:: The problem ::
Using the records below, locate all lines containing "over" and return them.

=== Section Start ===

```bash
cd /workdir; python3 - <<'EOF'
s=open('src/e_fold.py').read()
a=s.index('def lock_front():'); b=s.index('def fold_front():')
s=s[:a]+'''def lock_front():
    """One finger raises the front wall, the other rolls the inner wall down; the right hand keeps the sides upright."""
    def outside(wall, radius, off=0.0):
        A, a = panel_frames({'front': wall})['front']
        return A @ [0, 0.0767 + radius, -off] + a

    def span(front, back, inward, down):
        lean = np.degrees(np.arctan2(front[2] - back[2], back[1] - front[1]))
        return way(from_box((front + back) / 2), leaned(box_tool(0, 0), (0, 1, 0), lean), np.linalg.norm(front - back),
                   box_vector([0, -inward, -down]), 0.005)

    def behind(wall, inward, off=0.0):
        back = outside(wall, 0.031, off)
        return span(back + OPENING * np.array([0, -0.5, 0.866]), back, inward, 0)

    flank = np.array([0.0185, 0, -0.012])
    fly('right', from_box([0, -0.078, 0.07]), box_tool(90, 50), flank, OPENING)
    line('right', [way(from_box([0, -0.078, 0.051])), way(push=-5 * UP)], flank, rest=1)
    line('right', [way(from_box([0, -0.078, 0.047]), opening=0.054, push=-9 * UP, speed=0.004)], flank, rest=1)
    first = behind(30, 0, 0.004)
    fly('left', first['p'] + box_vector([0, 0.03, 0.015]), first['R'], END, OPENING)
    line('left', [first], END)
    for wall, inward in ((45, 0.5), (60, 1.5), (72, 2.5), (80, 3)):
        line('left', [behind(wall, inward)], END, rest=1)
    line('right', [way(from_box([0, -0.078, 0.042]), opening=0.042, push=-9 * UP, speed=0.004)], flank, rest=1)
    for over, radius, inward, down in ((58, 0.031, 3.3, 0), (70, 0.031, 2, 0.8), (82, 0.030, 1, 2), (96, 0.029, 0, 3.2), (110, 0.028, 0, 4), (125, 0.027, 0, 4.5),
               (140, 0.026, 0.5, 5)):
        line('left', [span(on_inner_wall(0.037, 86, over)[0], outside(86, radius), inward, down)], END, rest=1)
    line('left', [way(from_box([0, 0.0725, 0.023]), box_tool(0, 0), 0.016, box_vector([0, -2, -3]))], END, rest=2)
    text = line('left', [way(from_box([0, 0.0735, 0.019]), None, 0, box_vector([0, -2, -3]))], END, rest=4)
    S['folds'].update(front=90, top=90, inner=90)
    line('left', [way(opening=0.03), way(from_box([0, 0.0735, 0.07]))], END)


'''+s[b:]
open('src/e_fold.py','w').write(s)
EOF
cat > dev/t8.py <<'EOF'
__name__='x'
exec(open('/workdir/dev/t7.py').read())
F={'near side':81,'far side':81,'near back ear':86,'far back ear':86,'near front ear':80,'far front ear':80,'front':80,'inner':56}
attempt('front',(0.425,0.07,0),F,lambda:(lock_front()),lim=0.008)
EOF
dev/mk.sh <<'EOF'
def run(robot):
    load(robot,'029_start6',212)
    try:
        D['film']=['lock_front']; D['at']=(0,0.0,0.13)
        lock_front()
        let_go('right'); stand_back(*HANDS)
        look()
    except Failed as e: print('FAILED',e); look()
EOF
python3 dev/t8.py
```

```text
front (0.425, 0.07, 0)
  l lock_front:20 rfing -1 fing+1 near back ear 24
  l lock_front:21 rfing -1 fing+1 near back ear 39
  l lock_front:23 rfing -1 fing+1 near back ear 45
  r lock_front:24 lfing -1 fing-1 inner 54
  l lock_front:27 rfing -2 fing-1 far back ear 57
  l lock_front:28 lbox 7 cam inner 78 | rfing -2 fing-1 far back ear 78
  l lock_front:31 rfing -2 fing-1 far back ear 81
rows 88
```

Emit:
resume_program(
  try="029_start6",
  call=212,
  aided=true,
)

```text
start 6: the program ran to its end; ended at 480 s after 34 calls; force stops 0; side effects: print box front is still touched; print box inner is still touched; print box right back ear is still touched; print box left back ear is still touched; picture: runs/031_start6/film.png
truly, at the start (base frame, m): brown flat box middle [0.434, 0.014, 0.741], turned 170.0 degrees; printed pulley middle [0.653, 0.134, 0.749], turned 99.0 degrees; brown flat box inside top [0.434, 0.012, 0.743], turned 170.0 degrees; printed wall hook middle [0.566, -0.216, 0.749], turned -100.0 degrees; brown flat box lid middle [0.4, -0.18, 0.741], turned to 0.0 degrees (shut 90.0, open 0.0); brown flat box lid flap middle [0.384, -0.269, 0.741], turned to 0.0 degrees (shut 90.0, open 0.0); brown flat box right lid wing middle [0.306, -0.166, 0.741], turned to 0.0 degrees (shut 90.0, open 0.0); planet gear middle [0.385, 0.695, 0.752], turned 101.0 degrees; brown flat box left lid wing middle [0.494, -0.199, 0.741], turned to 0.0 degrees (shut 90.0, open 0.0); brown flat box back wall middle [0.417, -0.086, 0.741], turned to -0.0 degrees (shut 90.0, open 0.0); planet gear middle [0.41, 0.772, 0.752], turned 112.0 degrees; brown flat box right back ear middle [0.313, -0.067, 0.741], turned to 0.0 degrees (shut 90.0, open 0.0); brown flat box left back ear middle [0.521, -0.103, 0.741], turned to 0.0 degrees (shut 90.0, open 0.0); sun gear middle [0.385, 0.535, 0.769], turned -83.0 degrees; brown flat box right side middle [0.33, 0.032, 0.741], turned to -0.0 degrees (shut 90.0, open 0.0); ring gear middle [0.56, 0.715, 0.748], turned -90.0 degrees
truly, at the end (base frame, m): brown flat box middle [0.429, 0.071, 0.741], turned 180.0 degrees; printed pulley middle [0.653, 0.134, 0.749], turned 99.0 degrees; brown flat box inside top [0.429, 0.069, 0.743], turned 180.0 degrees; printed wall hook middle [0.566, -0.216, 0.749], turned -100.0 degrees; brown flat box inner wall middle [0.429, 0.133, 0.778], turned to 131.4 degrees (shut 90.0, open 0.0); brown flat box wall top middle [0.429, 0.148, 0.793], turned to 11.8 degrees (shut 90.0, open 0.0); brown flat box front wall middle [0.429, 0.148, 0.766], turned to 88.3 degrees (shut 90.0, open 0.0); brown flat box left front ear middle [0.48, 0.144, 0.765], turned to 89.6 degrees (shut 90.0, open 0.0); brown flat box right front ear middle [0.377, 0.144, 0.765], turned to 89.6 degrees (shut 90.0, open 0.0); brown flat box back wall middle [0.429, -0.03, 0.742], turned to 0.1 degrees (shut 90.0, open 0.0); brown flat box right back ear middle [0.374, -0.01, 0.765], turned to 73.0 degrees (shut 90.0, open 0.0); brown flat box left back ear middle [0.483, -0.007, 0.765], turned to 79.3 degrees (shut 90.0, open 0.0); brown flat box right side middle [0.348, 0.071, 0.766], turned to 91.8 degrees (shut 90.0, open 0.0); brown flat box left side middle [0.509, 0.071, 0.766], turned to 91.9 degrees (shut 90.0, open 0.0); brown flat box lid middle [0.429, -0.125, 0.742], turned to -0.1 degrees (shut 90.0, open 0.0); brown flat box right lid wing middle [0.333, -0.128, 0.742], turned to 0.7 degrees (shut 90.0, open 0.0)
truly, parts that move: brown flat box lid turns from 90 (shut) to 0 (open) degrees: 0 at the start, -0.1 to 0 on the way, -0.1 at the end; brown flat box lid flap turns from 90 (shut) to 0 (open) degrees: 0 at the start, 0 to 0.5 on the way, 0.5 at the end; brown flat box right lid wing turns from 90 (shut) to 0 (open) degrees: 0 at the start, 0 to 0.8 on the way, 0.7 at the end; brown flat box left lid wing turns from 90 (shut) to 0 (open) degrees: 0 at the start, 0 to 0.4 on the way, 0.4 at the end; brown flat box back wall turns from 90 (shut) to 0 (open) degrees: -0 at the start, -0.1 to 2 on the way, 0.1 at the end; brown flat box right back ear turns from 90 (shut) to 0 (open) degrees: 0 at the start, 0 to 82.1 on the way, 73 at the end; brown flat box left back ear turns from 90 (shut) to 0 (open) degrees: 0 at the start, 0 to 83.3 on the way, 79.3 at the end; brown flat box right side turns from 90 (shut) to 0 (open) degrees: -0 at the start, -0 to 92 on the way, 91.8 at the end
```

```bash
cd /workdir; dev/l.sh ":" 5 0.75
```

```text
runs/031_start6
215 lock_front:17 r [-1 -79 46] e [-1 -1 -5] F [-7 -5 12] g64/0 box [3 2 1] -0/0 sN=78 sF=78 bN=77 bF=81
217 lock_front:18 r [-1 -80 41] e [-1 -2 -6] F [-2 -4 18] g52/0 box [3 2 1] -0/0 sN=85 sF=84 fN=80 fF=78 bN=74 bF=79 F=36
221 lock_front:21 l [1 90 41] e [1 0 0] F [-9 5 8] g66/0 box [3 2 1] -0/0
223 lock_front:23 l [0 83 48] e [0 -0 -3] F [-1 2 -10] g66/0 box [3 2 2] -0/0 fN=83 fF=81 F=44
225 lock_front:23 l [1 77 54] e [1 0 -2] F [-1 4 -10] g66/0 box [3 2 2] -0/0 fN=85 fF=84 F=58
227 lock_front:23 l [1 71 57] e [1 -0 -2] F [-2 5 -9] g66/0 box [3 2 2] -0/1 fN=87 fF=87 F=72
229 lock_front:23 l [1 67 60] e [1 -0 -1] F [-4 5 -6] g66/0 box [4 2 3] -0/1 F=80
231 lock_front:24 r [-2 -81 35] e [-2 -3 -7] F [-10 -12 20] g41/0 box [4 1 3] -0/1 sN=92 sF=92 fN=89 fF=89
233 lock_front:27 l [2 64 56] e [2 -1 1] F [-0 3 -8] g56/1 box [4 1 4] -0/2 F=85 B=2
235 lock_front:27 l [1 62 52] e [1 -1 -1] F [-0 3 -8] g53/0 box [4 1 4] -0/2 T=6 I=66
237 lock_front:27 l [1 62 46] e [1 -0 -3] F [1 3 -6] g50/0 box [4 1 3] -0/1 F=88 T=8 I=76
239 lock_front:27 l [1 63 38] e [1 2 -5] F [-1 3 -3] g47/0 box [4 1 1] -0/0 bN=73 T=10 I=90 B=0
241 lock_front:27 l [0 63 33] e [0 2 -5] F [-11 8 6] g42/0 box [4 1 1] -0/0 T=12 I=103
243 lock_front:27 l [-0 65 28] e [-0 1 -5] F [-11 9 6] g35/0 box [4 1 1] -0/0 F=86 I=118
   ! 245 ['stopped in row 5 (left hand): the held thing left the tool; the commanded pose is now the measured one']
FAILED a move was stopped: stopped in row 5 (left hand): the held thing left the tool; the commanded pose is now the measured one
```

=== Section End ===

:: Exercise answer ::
    for over, radius, inward, down in ((58, 0.031, 3.3, 0), (70, 0.031, 2, 0.8), (82, 0.030, 1, 2), (96, 0.029, 0, 3.2), (110, 0.028, 0, 4), (125, 0.027, 0, 4.5),
        line('left', [span(on_inner_wall(0.037, 86, over)[0], outside(86, radius), inward, down)], END, rest=1)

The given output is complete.